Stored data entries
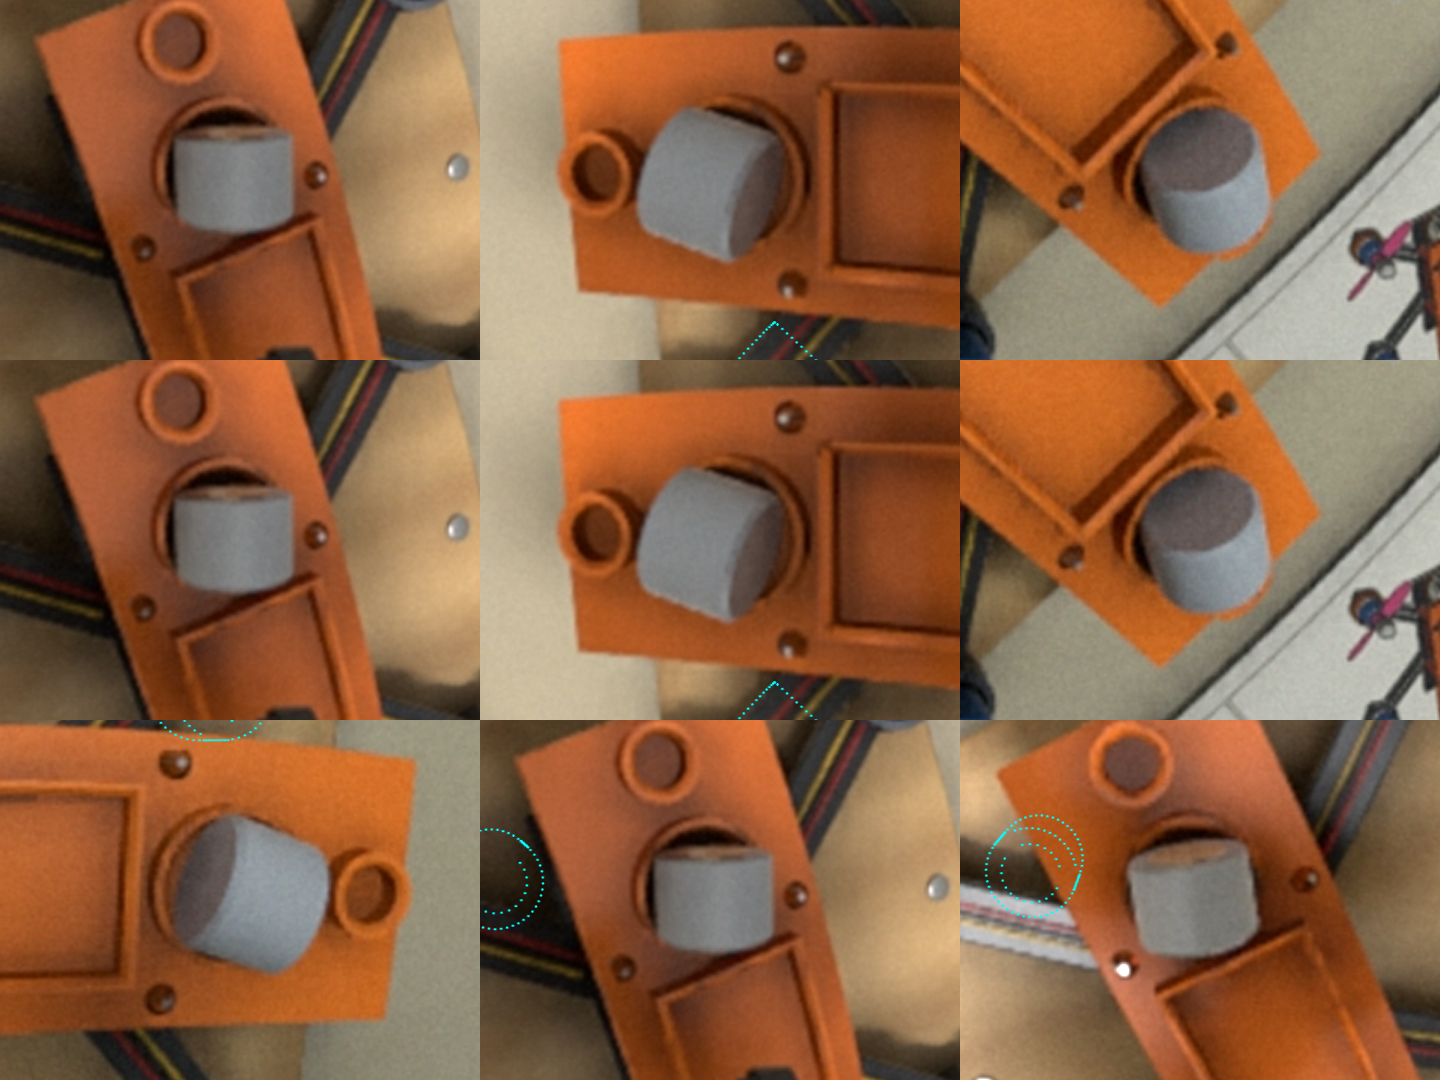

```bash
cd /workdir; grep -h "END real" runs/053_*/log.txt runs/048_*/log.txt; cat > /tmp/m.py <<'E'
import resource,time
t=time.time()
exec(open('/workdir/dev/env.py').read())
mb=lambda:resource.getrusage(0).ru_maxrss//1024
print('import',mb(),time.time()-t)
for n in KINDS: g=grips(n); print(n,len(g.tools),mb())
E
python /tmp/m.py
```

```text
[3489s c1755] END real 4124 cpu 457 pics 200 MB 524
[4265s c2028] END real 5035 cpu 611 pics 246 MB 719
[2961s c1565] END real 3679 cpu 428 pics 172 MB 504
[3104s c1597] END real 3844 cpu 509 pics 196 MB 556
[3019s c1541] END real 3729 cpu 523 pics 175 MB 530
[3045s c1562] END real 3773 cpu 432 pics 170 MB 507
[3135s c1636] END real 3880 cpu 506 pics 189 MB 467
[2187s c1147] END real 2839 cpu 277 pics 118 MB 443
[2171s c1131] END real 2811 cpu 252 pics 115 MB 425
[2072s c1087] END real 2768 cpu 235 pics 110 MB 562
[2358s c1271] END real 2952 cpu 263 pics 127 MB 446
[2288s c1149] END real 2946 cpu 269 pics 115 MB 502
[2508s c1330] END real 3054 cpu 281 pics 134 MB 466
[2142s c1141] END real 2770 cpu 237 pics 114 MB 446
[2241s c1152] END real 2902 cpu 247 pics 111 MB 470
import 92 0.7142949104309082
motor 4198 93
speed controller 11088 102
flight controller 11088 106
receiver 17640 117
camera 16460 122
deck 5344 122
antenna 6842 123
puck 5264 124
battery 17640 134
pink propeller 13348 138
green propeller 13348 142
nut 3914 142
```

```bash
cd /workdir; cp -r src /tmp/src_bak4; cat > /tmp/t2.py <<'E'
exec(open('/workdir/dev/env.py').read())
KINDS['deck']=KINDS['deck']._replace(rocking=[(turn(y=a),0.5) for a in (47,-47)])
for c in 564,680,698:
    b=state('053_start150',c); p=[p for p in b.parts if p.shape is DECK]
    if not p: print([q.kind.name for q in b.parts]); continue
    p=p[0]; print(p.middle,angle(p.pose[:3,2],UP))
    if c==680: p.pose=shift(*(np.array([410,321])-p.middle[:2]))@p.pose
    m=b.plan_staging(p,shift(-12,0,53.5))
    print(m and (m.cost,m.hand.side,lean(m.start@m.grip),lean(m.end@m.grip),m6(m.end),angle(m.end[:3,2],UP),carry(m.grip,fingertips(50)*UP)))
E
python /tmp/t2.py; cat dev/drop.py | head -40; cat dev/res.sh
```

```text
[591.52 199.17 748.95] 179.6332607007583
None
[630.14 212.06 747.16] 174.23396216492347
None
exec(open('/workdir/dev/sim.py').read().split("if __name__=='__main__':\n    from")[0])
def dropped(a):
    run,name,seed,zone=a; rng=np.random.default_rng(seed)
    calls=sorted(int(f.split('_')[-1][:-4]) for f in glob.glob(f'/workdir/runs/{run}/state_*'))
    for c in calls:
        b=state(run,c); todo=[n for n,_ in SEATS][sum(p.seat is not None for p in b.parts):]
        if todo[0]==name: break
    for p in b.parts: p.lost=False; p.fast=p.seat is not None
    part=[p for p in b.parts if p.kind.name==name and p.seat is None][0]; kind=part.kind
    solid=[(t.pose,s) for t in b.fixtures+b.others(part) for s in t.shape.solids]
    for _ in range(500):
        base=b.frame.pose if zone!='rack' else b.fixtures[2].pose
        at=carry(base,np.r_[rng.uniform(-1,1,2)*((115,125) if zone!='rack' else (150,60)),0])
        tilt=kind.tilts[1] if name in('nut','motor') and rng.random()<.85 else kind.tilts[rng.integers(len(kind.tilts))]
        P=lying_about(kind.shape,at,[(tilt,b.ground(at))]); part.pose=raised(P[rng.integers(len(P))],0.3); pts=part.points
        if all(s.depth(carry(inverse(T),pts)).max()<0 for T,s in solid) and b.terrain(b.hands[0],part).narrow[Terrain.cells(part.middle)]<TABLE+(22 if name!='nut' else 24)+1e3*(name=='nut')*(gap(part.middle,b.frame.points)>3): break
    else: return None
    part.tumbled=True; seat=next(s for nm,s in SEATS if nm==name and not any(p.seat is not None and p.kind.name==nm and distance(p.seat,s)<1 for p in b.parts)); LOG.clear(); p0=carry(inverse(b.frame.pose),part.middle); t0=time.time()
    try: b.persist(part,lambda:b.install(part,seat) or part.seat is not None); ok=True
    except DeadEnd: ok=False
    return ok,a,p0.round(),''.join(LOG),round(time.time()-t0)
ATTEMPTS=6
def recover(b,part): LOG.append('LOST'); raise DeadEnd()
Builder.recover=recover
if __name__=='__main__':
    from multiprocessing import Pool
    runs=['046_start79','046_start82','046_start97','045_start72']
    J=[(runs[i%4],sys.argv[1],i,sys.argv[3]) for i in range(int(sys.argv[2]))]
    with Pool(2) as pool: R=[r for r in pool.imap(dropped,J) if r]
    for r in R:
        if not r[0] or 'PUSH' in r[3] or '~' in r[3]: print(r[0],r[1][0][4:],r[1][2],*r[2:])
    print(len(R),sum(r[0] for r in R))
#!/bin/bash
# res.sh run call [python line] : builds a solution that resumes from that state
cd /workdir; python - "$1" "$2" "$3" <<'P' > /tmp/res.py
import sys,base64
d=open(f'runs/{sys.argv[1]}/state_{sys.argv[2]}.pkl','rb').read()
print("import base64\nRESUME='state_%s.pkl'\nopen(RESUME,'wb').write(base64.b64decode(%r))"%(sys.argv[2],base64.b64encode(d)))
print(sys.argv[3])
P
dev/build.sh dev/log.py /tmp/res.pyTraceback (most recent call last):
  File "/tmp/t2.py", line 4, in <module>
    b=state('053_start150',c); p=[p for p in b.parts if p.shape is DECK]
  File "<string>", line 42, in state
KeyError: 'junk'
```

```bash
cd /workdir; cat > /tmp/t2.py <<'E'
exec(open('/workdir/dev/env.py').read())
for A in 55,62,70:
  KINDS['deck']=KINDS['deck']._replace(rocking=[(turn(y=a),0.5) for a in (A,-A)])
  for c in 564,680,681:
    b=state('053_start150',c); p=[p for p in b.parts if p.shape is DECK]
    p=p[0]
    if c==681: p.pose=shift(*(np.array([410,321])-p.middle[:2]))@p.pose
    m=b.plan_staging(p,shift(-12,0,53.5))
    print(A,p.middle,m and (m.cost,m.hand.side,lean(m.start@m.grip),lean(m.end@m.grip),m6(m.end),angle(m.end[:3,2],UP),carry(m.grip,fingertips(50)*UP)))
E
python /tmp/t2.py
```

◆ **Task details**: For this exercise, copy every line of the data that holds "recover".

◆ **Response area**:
def recover(b,part): LOG.append('LOST'); raise DeadEnd()
Builder.recover=recover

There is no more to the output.